He awkwardly crosses the room, as though he doesn't know what to do with himself. For a moment he seems like a video game character without direction, hovering on the edge of the room, until I nod at the sofa and he drops onto it.
"You actually have a really nice voice," he says, resting his elbows on his knees. "Terrible taste in music, though."
My cheeks go warm and pink at the first part. I ignore the second part. "Cheers. So, what's the verdict? Was your case filled with shit and rocks?"
"Funnily enough, it wasn't." He sounds genuinely surprised. "Just my clothes and books. And, you know, my toothbrush and my Benadryl, all the really important stuff."
I can't imagine having so few books that they would all fit in a suitcase along with everything else. One of the first things I did when I moved here was to trawl the local charity shops for bookshelves, and I got lucky when someone donated an entire collection of IKEA shelves; I took home all four for twenty quid and it didn't take long to fill them. Every November, one of my sisters will come over, ostensibly for tea and a catch up, and will end up not-so-sneakily inspecting my shelves to report back to my family, to make sure none of them buy me a book I already have.
"Feel free to make yourself at home up there. Everyone I know lives too close to warrant using the spare room, so it's all yours for however long you need it." I tear off a long strip of tape, too long for the present, and it curls into itself as I'm pressing it down. Now there's a lump of tape all stuck to itself and the paper, and nothing I can do except tape over it.
"Hey, Beth, can I ask you something?"
"Of course." I look up at him, but his eyes are on the box I'm wrapping.
"Do you have any clue how to wrap a present?"
"Let's just say practise does not make perfect."
"Fucking hell." He slides off the sofa and thumps onto the carpet on the other side of the table. "Stop. Seriously, stop. Stop." Batting my hands away, he takes the half-wrapped box and carefully unpeels the tape, managing to get it off without tearing the paper. "This is how you wrap? The queen of Christmas can't wrap?"
"Hey. Don't come in here criticising my wrapping and undoing my hard work, Ghost boy. What're you doing?"
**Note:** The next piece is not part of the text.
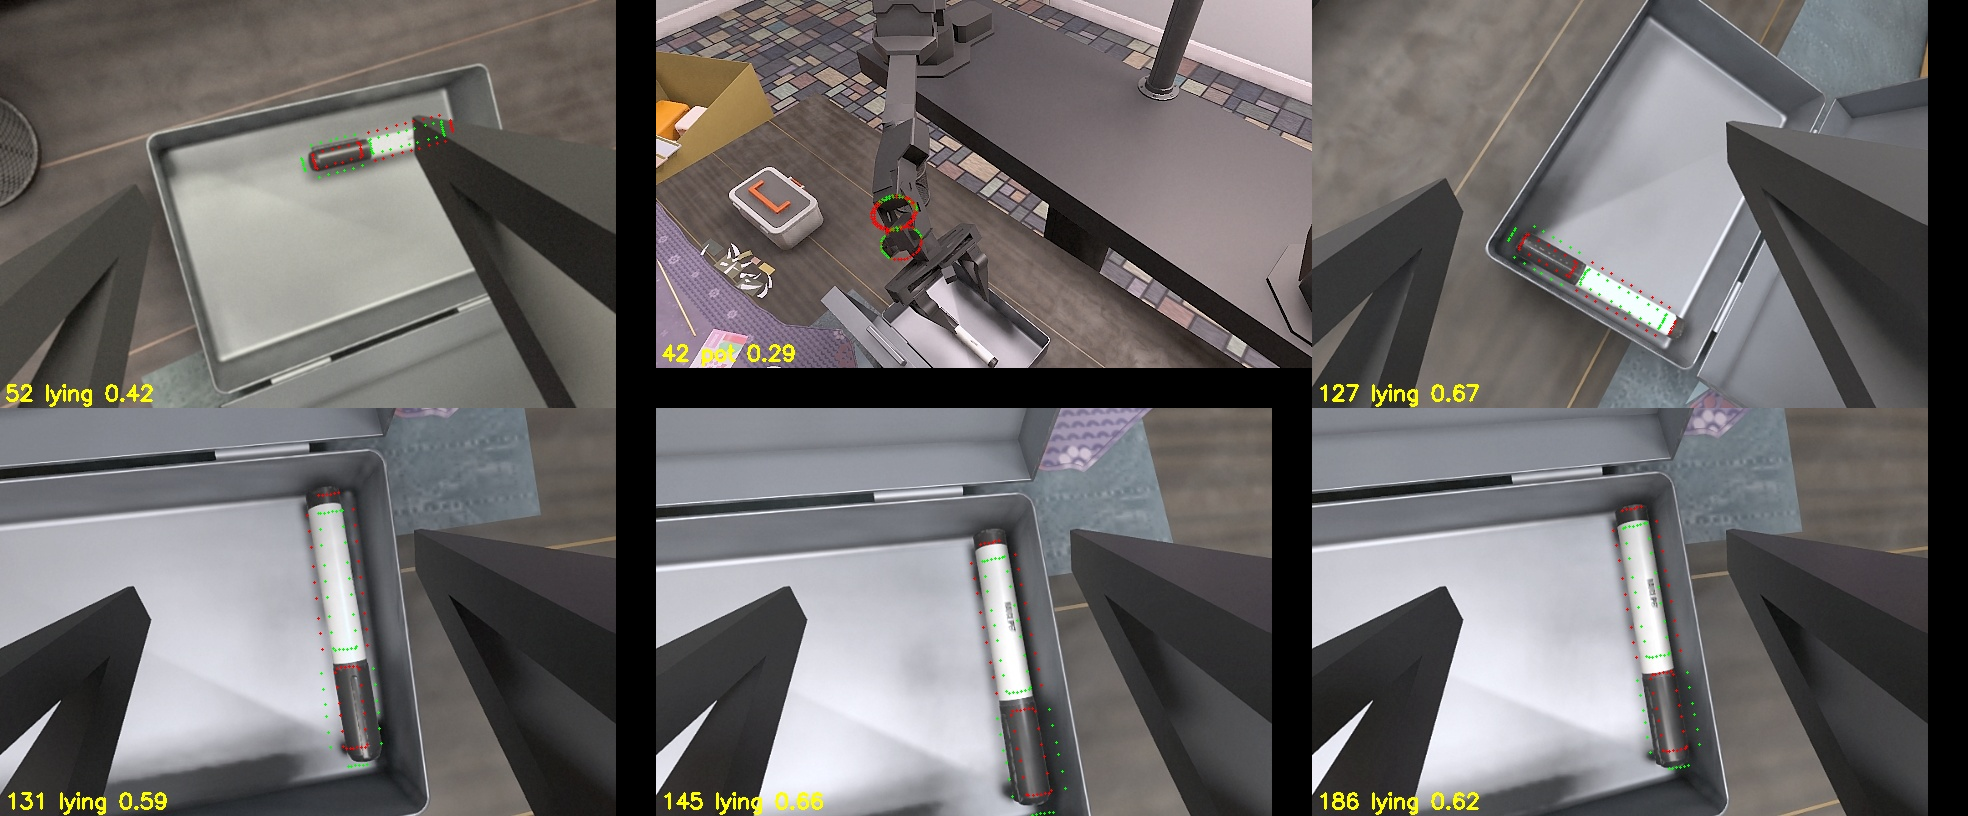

"Fixing this." He undoes all of my work on the box â the chutneys for my dad â until it's sitting on top of a slightly creased piece of paper, which he trims down when he digs my scissors out from under a pile of tags and cards. I don't want to jinx the moment, so I sit in silence, watching as he works so carefully: he tears off short strips of tape that he sticks to the edge of the table, ready and waiting for when he needs them as he folds crisp, perfect corners.
Neither of us say a word until he's done. The box looks like a box, no strange lumps of mis-measured, over-folded paper or bunched-up tape. Casper looks up.
"It was looking like a toddler had wrapped it," he says.
"You kept that skill quiet."
"It's not a Christmas-dependent skill. Many a birthday requires wrapping," he points out.
"Except," I say, suddenly remembering our interaction at the market earlier, "you bought Christmas presents for your sister. Right? So you do do Christmassy stuff."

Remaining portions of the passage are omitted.